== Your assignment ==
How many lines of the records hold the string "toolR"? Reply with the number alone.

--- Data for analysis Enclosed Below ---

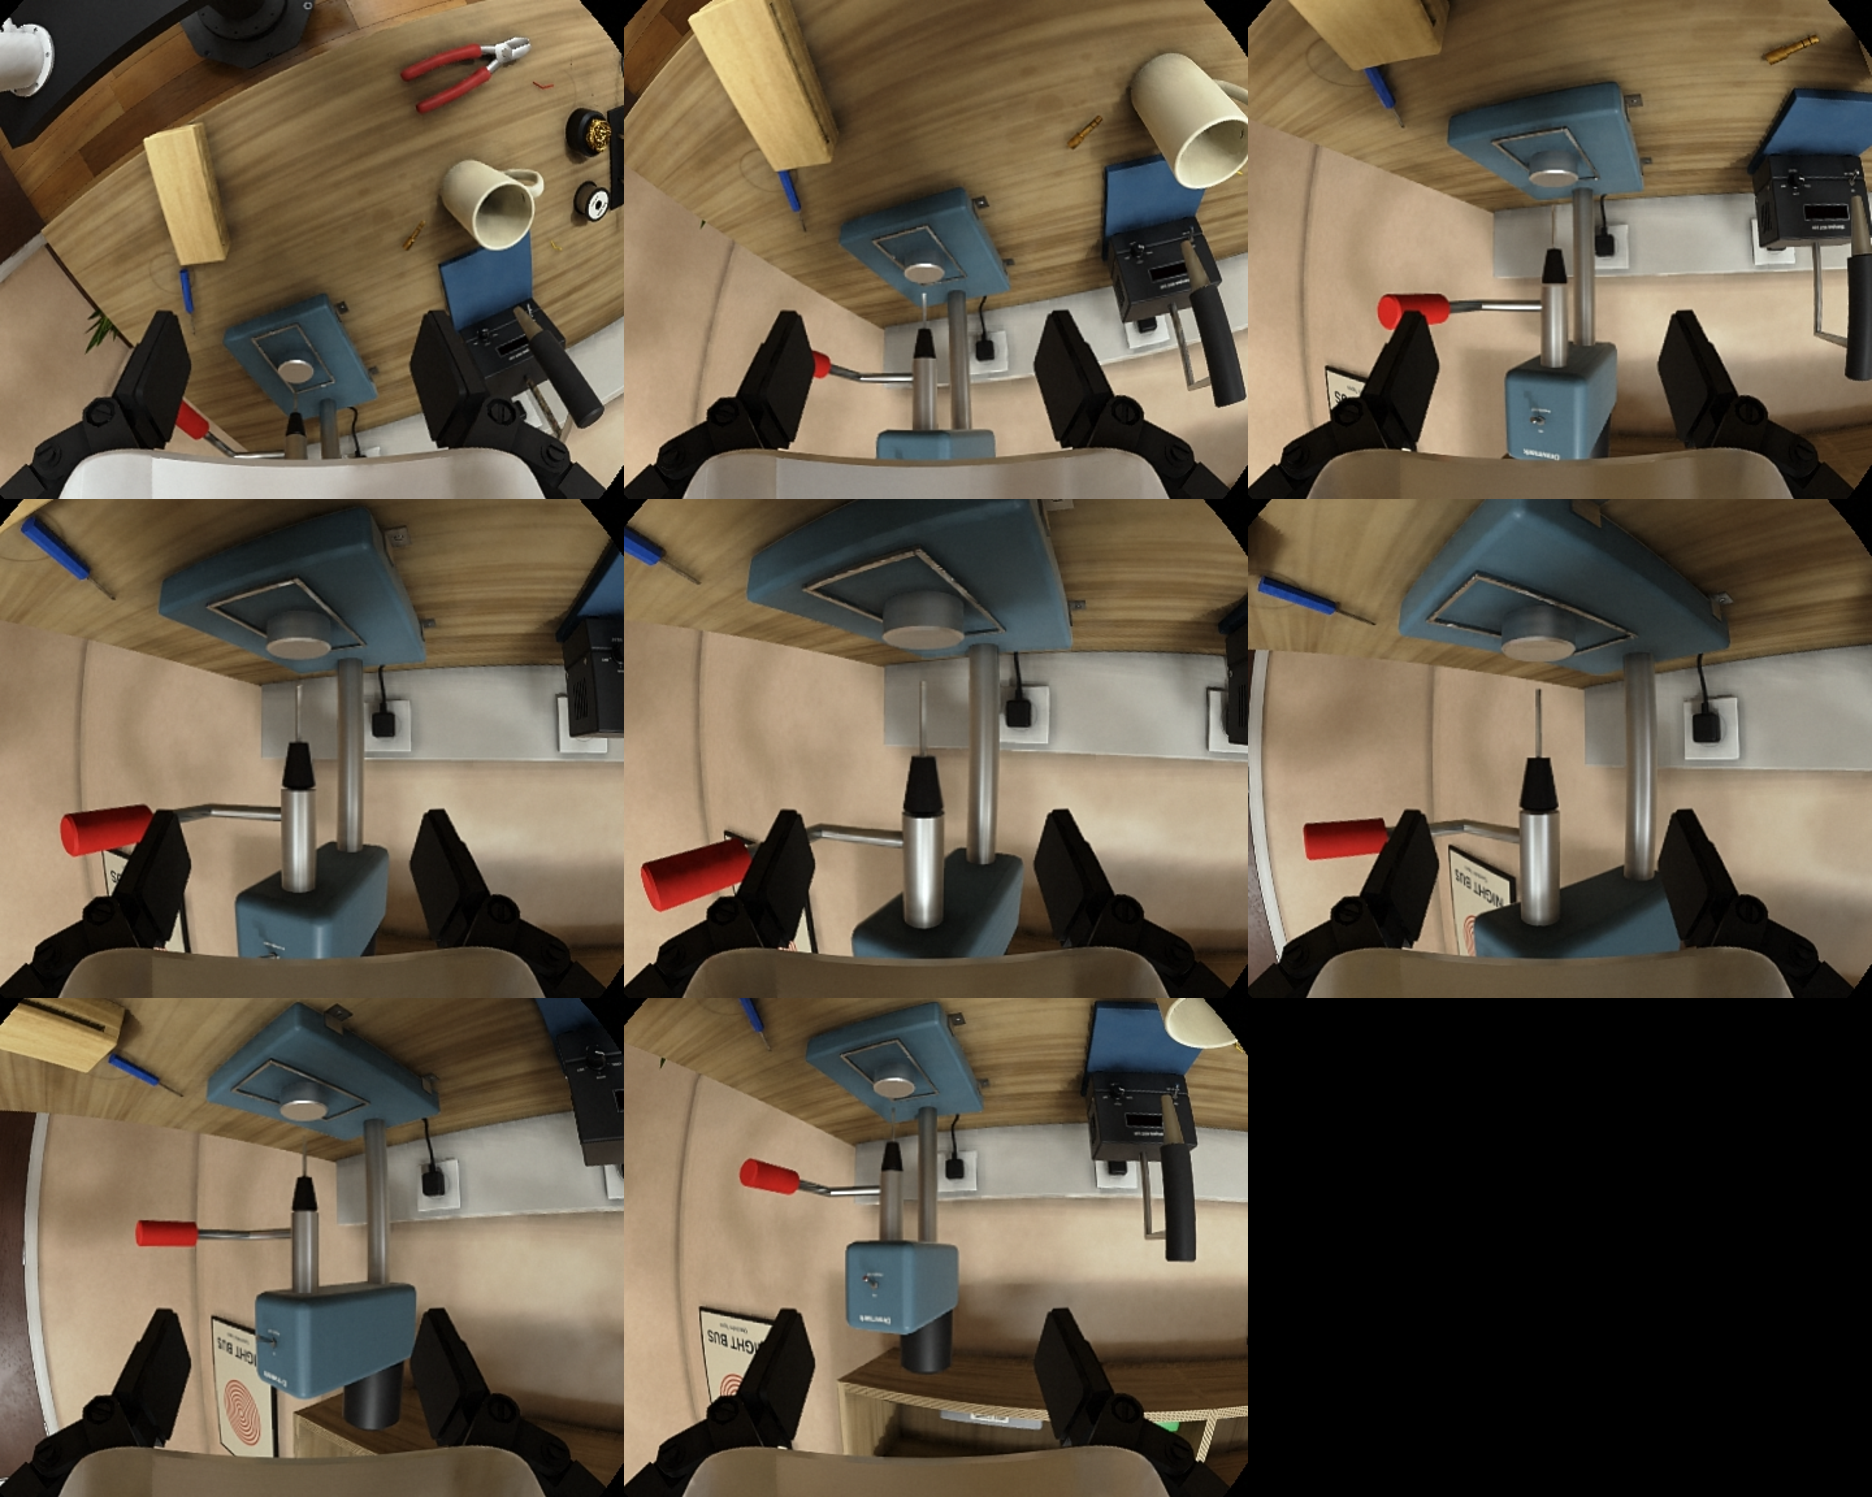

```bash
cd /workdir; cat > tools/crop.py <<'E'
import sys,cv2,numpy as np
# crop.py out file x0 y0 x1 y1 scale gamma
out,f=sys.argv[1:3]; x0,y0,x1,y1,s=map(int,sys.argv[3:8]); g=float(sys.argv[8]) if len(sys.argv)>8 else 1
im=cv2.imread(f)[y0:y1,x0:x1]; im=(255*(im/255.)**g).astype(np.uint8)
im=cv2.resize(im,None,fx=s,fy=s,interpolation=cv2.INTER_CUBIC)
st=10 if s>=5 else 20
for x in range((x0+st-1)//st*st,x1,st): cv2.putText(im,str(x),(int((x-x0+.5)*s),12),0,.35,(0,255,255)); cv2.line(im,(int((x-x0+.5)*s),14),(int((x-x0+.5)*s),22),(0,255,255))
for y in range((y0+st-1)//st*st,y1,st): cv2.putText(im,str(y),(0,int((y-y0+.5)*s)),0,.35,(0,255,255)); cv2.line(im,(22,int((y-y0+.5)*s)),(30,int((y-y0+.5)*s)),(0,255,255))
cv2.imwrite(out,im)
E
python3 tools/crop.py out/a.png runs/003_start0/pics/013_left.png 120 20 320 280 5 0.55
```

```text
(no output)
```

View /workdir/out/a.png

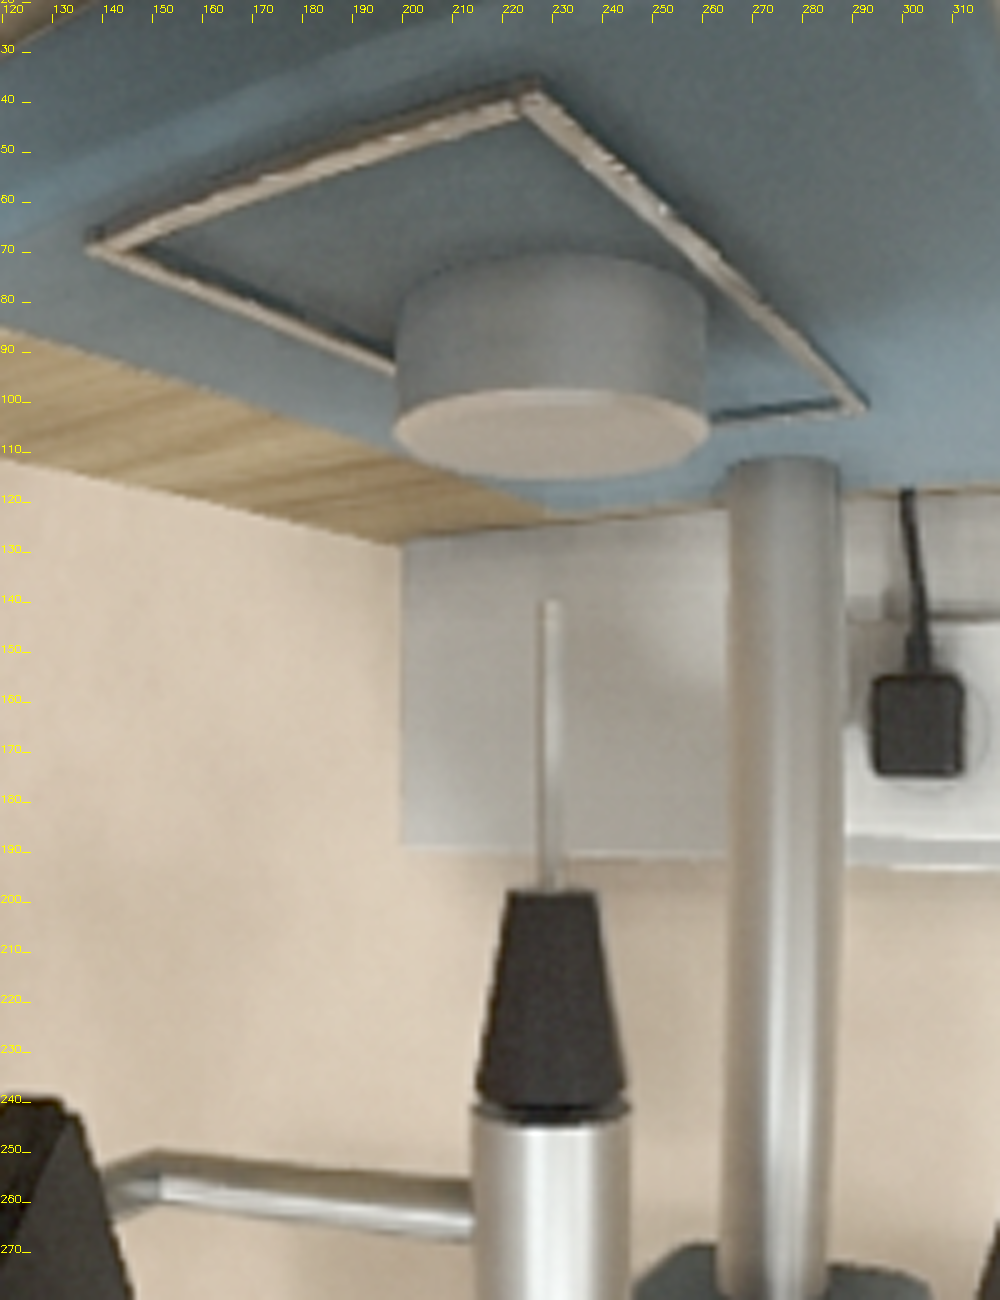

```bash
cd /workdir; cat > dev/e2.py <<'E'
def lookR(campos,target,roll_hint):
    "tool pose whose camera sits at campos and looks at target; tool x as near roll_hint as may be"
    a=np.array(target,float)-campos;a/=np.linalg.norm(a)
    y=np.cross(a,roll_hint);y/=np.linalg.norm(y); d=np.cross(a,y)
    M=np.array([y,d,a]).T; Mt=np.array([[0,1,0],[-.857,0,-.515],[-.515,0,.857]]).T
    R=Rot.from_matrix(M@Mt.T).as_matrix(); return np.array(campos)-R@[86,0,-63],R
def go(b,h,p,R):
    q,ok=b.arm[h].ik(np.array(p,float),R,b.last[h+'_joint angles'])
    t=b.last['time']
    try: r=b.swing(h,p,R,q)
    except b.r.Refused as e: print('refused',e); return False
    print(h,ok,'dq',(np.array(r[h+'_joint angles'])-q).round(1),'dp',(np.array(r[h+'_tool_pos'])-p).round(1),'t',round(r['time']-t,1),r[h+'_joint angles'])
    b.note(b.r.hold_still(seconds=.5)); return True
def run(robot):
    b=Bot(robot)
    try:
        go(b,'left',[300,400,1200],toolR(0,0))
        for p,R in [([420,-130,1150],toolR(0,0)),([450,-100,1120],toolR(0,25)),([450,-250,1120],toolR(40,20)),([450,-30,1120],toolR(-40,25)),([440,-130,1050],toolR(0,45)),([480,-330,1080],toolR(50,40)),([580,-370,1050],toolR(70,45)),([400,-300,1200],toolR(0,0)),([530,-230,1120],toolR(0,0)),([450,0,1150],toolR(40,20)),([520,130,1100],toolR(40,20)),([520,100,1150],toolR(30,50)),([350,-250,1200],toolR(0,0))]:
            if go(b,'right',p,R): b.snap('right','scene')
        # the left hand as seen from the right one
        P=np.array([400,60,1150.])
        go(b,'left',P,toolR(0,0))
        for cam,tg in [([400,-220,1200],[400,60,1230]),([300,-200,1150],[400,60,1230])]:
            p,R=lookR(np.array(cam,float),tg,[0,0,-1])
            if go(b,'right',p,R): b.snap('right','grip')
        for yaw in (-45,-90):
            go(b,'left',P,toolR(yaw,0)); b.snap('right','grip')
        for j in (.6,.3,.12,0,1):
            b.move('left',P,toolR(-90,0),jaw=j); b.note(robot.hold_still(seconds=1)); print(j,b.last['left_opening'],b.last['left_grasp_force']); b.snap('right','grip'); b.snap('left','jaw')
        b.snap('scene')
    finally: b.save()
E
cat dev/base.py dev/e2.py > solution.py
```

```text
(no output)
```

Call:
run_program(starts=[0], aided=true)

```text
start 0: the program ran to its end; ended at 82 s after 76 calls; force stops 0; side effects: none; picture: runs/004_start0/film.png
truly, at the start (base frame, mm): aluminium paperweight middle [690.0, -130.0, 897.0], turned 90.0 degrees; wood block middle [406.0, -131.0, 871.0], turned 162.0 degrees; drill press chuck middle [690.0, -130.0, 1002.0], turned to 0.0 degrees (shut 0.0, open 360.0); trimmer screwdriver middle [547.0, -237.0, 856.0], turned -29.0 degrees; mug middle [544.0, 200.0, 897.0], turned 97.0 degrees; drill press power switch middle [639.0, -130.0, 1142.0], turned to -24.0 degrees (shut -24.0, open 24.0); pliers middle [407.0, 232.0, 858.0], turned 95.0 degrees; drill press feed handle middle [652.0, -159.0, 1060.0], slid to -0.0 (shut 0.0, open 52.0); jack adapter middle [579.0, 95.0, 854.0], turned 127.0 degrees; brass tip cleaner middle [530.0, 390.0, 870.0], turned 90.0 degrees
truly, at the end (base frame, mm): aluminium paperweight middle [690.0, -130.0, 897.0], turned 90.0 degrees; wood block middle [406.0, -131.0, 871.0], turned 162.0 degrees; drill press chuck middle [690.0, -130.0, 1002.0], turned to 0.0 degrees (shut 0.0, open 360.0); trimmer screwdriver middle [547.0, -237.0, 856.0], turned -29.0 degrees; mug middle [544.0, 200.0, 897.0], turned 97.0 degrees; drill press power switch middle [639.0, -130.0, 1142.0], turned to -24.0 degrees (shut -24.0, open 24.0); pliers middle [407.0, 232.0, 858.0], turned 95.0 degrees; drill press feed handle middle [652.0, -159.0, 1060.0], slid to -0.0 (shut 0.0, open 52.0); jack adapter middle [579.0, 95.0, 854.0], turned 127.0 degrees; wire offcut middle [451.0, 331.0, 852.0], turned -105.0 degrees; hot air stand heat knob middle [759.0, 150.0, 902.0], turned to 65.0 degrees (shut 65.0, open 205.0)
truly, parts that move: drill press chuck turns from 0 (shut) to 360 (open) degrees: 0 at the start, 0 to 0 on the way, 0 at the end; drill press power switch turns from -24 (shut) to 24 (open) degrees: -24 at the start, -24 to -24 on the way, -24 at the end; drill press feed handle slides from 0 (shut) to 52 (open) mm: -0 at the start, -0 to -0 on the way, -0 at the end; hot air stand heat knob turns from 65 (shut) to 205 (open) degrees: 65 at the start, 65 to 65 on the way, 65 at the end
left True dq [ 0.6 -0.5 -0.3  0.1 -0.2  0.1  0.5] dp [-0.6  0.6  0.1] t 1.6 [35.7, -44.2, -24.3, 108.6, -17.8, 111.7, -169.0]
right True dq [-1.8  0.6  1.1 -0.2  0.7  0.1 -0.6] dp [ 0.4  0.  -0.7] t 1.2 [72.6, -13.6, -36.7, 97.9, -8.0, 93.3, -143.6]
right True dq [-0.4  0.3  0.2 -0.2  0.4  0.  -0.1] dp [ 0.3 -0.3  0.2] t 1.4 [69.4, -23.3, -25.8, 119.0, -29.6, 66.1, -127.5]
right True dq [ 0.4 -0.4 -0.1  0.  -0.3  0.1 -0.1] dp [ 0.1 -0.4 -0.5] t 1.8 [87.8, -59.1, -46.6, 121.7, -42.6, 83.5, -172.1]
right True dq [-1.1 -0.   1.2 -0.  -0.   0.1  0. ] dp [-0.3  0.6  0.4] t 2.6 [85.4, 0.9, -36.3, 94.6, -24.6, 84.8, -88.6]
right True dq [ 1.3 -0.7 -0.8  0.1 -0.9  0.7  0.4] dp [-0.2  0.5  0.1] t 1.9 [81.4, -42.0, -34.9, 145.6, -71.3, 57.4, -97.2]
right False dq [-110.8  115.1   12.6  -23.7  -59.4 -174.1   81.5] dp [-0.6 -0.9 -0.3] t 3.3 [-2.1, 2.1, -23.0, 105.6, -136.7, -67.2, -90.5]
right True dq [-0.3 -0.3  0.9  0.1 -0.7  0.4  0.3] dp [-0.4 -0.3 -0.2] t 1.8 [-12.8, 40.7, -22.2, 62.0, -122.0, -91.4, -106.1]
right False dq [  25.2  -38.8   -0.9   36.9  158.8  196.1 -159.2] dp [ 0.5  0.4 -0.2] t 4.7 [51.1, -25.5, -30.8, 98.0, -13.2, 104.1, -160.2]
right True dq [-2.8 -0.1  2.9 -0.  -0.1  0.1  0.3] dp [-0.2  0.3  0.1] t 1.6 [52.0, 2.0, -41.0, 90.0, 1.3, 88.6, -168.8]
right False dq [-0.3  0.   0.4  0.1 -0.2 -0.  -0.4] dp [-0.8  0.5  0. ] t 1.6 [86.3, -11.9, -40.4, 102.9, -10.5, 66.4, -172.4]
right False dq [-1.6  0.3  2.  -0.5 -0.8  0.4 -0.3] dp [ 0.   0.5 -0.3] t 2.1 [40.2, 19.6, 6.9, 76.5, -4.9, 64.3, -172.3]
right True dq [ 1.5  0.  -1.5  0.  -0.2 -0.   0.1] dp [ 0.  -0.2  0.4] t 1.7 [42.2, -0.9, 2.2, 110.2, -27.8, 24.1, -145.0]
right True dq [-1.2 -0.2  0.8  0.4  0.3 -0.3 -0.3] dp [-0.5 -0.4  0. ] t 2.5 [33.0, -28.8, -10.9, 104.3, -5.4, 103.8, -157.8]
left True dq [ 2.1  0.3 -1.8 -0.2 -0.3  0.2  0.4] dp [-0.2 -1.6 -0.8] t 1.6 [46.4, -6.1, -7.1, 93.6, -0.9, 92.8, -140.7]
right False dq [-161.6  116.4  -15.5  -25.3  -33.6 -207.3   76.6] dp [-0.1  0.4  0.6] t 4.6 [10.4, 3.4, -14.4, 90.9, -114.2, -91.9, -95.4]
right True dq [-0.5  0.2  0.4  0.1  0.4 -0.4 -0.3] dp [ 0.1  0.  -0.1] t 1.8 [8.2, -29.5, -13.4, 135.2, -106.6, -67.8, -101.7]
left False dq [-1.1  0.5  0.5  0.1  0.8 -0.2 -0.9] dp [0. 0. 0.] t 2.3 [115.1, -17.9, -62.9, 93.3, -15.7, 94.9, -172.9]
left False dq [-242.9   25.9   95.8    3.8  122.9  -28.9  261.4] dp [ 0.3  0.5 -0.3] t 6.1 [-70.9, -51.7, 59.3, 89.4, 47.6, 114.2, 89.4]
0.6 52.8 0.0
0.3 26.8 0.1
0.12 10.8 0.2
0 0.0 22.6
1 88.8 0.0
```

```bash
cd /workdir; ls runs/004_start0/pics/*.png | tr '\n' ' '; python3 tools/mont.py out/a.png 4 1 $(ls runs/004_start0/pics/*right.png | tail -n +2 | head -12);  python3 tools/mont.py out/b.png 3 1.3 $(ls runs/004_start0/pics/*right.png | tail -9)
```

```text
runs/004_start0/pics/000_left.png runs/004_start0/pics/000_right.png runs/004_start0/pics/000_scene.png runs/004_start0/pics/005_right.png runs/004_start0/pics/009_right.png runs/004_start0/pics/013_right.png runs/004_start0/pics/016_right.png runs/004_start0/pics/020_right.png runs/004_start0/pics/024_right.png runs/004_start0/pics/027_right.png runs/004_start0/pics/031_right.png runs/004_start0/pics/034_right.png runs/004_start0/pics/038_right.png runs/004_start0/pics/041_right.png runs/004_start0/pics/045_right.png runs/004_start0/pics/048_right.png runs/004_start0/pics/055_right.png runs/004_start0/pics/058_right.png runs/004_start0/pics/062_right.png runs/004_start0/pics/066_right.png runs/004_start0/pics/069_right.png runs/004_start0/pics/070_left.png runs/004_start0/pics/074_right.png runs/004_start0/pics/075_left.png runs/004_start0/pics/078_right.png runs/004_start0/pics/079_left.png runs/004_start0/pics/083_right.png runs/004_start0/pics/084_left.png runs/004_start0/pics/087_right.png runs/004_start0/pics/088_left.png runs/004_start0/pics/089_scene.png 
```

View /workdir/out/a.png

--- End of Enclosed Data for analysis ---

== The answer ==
5